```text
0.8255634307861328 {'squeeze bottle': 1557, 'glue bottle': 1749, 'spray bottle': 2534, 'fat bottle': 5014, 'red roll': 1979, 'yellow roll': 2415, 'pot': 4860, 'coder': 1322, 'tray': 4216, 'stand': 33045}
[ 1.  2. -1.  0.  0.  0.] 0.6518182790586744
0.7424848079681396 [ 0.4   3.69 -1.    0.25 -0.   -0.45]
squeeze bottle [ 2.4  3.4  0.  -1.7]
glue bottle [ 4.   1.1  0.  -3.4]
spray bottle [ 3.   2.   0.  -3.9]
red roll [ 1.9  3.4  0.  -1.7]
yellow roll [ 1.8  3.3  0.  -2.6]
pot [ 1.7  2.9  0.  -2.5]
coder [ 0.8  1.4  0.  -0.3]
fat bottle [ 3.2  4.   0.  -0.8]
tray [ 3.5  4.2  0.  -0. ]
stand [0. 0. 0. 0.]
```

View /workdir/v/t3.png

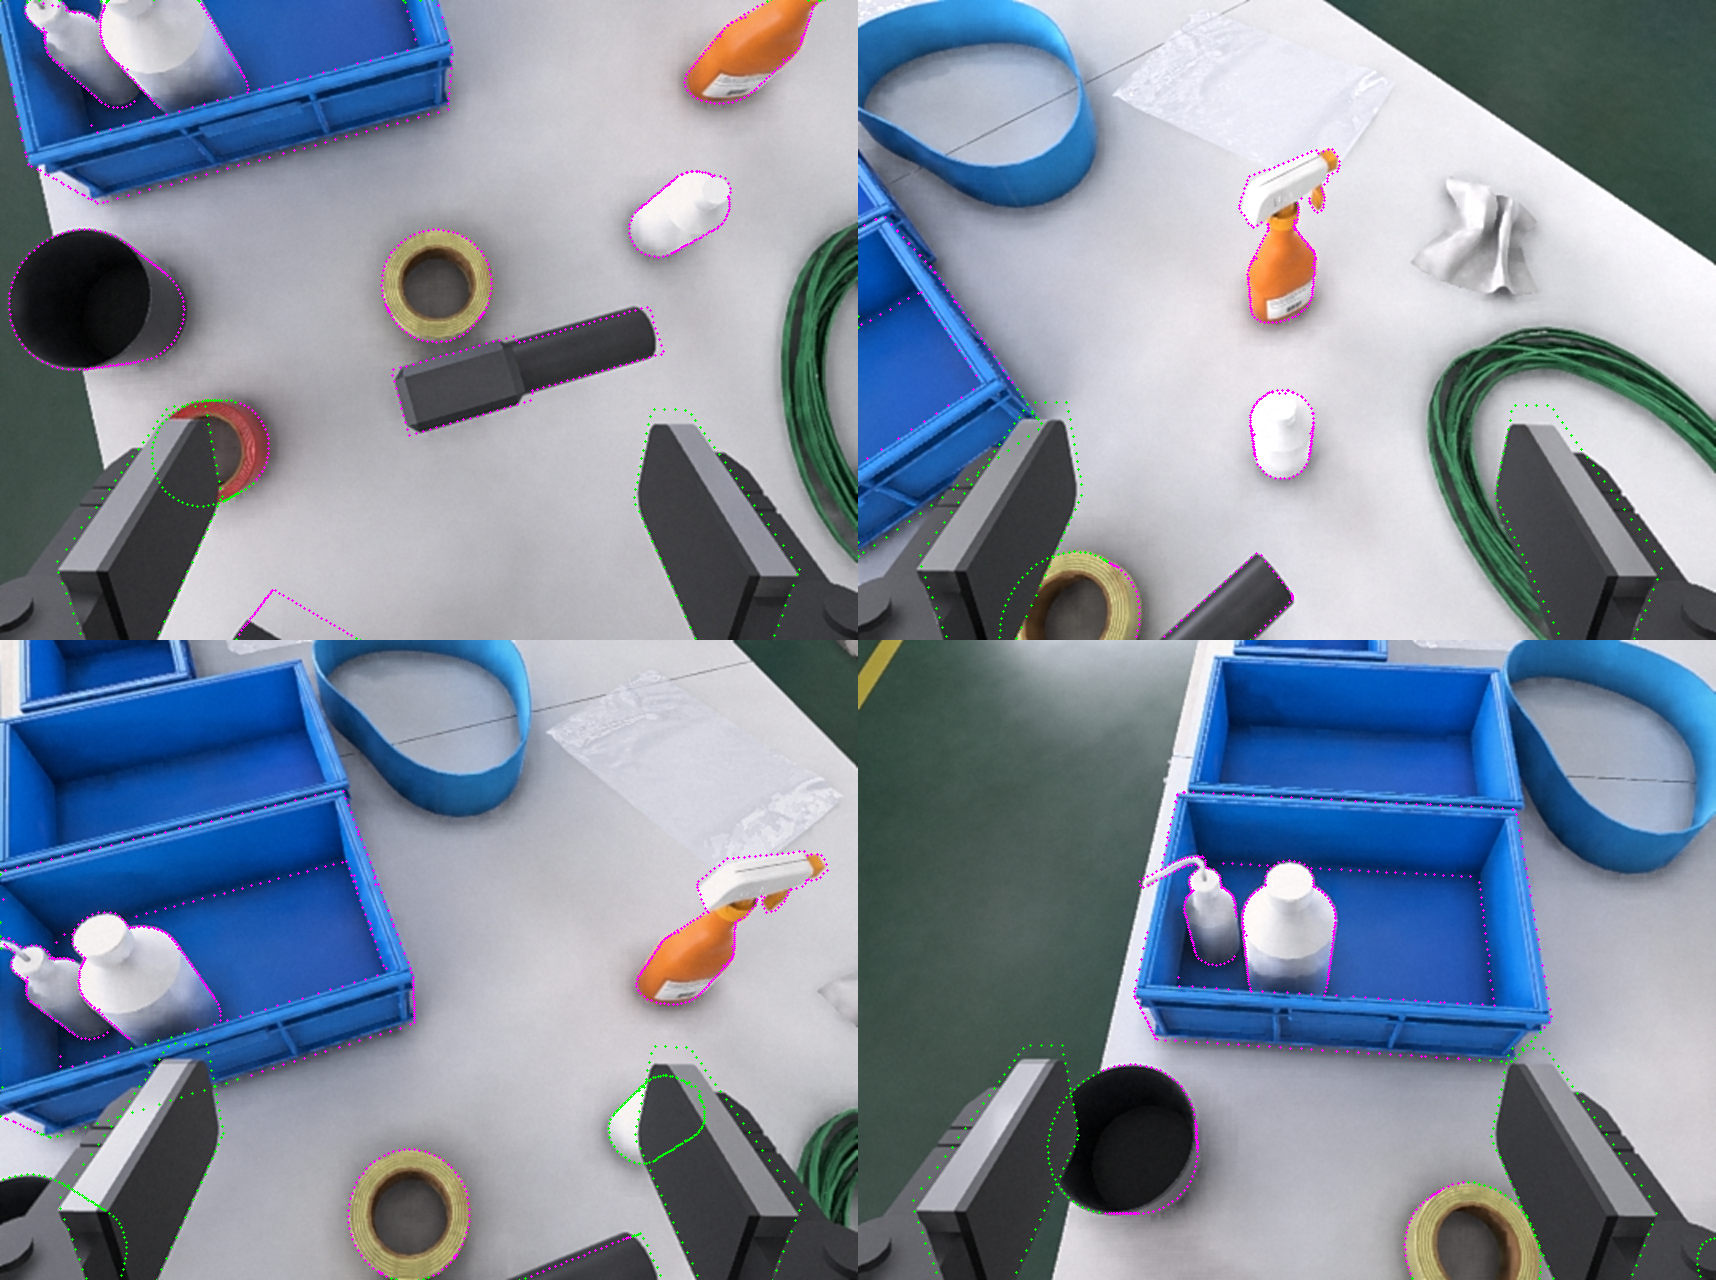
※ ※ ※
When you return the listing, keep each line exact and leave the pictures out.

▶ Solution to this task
```text
0.8255634307861328 {'squeeze bottle': 1557, 'glue bottle': 1749, 'spray bottle': 2534, 'fat bottle': 5014, 'red roll': 1979, 'yellow roll': 2415, 'pot': 4860, 'coder': 1322, 'tray': 4216, 'stand': 33045}
[ 1.  2. -1.  0.  0.  0.] 0.6518182790586744
0.7424848079681396 [ 0.4   3.69 -1.    0.25 -0.   -0.45]
squeeze bottle [ 2.4  3.4  0.  -1.7]
glue bottle [ 4.   1.1  0.  -3.4]
spray bottle [ 3.   2.   0.  -3.9]
red roll [ 1.9  3.4  0.  -1.7]
yellow roll [ 1.8  3.3  0.  -2.6]
pot [ 1.7  2.9  0.  -2.5]
coder [ 0.8  1.4  0.  -0.3]
fat bottle [ 3.2  4.   0.  -0.8]
tray [ 3.5  4.2  0.  -0. ]
stand [0. 0. 0. 0.]
```

View /workdir/v/t3.png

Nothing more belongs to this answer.